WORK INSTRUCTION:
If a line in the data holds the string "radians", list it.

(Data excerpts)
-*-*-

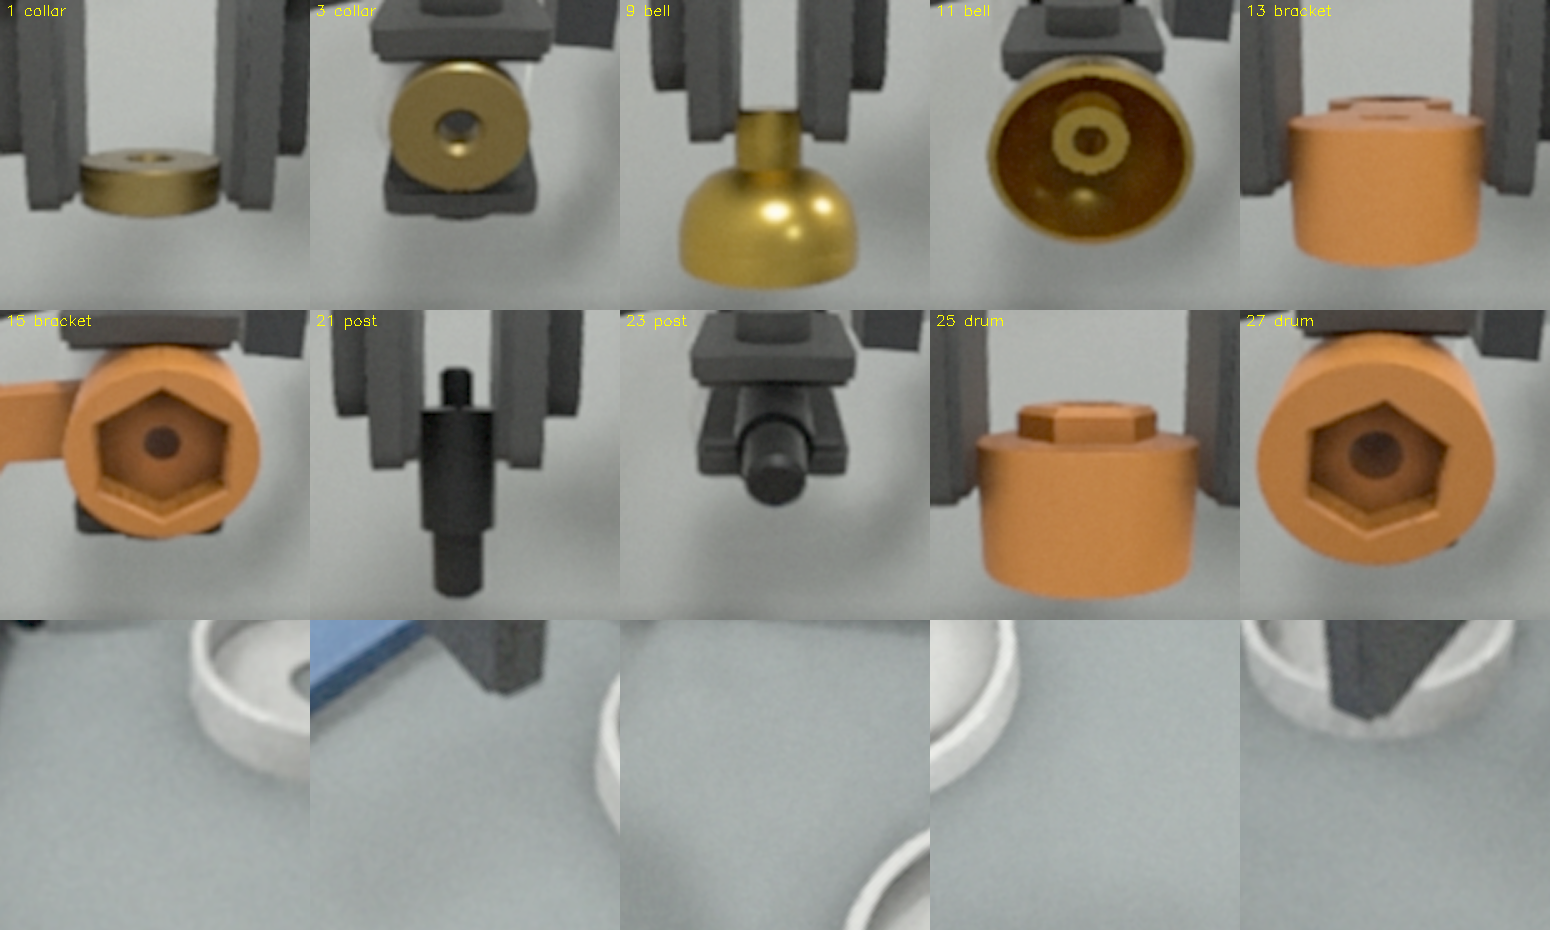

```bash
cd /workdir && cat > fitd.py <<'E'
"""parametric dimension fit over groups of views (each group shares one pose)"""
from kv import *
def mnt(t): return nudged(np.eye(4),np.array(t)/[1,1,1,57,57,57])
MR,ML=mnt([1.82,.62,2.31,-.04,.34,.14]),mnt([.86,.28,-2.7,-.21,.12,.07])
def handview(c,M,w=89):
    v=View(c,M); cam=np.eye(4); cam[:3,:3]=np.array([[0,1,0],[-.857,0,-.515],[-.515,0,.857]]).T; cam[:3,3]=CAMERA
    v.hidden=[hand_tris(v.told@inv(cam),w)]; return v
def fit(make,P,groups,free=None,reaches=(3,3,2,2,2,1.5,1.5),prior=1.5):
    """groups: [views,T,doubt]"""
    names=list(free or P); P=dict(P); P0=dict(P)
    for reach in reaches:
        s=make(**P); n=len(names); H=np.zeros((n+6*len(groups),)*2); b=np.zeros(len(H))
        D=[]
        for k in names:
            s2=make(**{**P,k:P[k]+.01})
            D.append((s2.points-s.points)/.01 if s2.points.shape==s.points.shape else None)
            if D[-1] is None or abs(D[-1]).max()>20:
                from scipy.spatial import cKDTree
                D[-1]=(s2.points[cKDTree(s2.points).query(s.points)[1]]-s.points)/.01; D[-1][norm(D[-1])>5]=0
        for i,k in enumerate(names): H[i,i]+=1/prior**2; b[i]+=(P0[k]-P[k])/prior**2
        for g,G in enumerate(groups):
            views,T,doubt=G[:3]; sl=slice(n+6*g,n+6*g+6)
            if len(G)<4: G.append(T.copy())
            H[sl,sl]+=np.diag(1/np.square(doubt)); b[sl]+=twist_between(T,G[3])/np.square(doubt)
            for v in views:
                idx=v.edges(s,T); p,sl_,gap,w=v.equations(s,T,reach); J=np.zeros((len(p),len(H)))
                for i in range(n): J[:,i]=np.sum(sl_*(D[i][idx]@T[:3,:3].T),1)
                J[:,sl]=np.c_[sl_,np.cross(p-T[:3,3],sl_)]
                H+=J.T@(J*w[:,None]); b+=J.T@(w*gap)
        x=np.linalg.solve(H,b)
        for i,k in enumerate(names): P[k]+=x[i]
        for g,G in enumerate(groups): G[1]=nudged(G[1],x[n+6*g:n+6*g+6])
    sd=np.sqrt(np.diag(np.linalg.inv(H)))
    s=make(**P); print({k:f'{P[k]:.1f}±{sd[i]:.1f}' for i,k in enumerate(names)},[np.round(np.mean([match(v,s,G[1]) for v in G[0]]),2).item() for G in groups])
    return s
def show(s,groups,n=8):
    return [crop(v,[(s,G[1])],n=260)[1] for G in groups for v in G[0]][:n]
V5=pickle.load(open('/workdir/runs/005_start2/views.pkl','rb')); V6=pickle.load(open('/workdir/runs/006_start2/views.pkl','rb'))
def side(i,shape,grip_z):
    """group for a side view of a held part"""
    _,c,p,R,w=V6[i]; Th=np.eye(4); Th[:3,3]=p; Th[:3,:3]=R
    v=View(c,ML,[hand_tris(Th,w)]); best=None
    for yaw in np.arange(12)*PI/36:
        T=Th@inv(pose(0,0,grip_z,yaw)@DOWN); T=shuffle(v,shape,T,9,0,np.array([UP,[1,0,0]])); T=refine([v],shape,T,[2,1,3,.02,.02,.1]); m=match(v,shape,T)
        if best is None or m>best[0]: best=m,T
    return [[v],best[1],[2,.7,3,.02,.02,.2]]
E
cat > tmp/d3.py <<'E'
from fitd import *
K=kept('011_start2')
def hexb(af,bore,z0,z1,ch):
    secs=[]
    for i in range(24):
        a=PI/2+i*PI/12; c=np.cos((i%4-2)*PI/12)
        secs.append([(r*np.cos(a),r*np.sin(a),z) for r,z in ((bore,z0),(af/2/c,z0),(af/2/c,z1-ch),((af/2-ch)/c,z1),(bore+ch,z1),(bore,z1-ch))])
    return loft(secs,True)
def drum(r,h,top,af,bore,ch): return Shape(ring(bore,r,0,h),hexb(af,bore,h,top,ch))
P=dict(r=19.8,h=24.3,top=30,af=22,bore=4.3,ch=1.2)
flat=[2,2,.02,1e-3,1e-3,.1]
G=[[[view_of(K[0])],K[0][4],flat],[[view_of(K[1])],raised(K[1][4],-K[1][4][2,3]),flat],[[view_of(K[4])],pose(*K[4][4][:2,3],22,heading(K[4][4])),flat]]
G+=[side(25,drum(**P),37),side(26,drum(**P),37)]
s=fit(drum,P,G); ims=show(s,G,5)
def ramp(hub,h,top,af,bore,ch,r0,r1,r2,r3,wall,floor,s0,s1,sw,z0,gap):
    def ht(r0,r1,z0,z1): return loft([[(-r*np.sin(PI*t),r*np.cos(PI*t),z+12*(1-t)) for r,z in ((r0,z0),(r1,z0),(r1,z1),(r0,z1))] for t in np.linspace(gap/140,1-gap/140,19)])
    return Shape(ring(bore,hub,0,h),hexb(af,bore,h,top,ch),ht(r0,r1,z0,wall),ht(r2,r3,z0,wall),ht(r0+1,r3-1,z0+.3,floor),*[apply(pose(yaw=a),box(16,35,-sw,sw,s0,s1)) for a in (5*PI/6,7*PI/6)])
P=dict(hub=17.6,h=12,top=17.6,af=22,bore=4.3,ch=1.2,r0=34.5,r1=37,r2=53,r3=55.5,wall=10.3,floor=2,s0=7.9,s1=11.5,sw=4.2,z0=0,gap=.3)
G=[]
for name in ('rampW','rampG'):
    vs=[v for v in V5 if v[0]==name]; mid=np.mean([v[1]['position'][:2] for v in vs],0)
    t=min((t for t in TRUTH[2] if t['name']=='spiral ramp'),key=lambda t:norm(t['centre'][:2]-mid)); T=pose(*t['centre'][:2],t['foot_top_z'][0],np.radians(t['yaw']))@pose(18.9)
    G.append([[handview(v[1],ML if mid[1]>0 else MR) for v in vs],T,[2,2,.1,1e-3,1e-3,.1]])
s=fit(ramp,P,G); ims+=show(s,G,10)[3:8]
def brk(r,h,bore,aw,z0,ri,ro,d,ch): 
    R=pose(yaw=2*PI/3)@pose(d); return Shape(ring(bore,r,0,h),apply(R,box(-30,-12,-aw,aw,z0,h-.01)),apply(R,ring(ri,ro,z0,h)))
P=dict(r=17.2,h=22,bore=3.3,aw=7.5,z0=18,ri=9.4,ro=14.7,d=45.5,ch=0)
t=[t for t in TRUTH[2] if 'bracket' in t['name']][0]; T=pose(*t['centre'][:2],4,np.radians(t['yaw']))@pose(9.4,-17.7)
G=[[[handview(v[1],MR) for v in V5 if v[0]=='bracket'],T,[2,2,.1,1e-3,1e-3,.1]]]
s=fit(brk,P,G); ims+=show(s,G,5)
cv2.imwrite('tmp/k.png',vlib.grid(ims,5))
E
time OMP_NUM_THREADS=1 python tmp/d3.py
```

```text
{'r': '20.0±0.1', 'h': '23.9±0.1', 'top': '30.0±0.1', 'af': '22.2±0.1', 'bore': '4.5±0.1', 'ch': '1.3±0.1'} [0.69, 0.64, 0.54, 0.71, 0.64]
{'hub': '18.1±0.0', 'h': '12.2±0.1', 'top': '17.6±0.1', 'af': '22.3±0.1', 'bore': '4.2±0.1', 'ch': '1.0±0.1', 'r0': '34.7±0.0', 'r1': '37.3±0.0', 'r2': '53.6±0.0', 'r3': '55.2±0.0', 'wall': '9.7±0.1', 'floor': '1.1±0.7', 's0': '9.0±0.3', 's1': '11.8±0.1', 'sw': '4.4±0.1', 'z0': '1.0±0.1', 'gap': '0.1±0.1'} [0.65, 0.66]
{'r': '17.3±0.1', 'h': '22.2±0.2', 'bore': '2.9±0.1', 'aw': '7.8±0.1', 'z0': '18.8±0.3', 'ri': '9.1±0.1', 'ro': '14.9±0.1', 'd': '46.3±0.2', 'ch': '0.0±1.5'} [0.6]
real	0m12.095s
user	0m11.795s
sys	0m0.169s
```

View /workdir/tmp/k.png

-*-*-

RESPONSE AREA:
    t=min((t for t in TRUTH[2] if t['name']=='spiral ramp'),key=lambda t:norm(t['centre'][:2]-mid)); T=pose(*t['centre'][:2],t['foot_top_z'][0],np.radians(t['yaw']))@pose(18.9)
t=[t for t in TRUTH[2] if 'bracket' in t['name']][0]; T=pose(*t['centre'][:2],4,np.radians(t['yaw']))@pose(9.4,-17.7)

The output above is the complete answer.